Bradley Beal leads Wizards past Timberwolves and discusses expectations for Deni Avdija

Feb 28, 2021 | Jews in Sports

The Washington Wizards continue to look like a completely different team in February compared to the version that got off to a 6-17 start to the condensed season. Despite a sloppy first half, the home team exerted their dominance over the lottery-bound Minnesota Timberwolves in the second half on their way to a convincing 128-112 victory. Easy money for those sports bettors that saw the hot Wizards were favored a mere four points. In 21 minutes off the bench, Deni Avdija had just two points on 1-for-6 shooting and a couple of rebounds.


After being held to 13 points on 5-for-12 shooting in the first half, Bradley Beal and the Wizards turned it up a notch in the third quarter to take control of the game. In less than nine minutes of third-quarter play, Beal had 17 points on 6-for-8 shooting and four assists. Washington turned eight Minnesota turnovers into 14 points to secure a double-digit lead that they would not relinquish the rest of the game. Minnesota’s Josh Okogie talking trash to Beal early in the second half awakened the All-Star starter.

“It definitely fueled a fire up under me,” Beal explained. “I was definitely having a rough game, legs weren’t in it, but he started chirping and saying he didn’t foul me or that he doesn’t foul me. That was just mind boggling to me because I just felt like the only way he can guard me is by fouling so I kind of took it personal and just turned it up from there.”

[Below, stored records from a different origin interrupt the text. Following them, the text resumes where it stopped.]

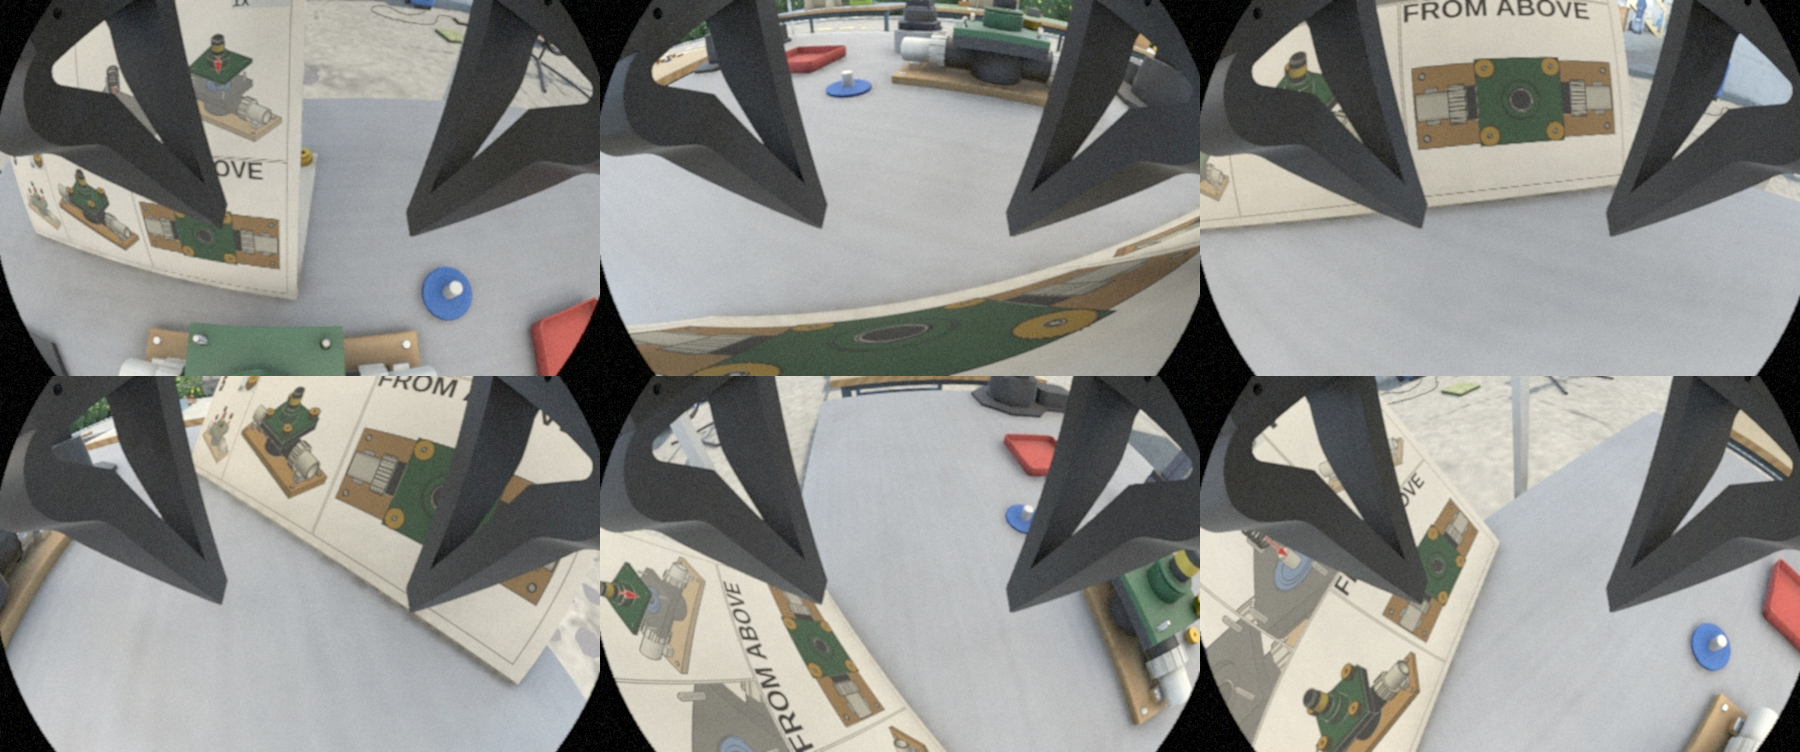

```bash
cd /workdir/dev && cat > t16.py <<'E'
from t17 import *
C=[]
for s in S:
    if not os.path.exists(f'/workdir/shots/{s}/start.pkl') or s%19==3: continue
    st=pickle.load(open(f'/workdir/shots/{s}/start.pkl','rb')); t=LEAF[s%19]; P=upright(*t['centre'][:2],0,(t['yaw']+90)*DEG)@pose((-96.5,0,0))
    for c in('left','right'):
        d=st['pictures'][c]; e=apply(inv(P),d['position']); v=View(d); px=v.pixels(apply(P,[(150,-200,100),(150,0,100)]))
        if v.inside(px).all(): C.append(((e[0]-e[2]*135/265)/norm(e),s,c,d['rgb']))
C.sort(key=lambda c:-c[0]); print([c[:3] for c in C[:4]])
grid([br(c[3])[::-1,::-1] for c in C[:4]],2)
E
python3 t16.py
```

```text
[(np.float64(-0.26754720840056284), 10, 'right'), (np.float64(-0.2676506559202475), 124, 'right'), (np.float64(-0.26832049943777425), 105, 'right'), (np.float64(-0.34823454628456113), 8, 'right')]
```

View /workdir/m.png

Offensively, Avdija has struggled of late with just four points over his last three games and not reaching double-digits since the win at Miami at the beginning of February, 13 games ago. It may frustrate his fans that Avdija is not a bigger focal point of the offense, but that should not be unexpected for a rookie that joined the team less than four months ago. Franchise star and leader Bradley Beal perfectly understands the development process Avdija is embracing.


“Play winning basketball, that’s all we need Deni to do and that’s all he’s been doing,” Beal began. “I tell him all the time when I’m sitting next to him on the bench or on the court, your whole year this year is for you to learn. We’re not sitting here saying we need Deni to go score 30 points a night, we’re not sitting here saying we need Deni to go guard the best player on the other team. We need Deni to just continue to be ready, know his role, know personnel of the other guys on the other team, and be ready to shoot the ball. He’s in a slump, whatever you want to call it, I don’t call it that. He’s a rookie, he’s going to have ups and downs, he’s going to put a lot of pressure on himself, we’re going to have high expectations of him, his family probably does, you guys [the media] do. It’s going to be tough on him. He has to realize that this whole year is about having fun and learning and taking those in stride and getting better at it.”

Washington will head to Boston for the second night of a back-to-back on Sunday for their last road game of the first half schedule. The Wizards could be short-handed at point guard with Russell Westbrook yet to play in a back-to-back in different cities this season and Raul Neto suffering a left knee contusion that Scott Brooks does not think is serious.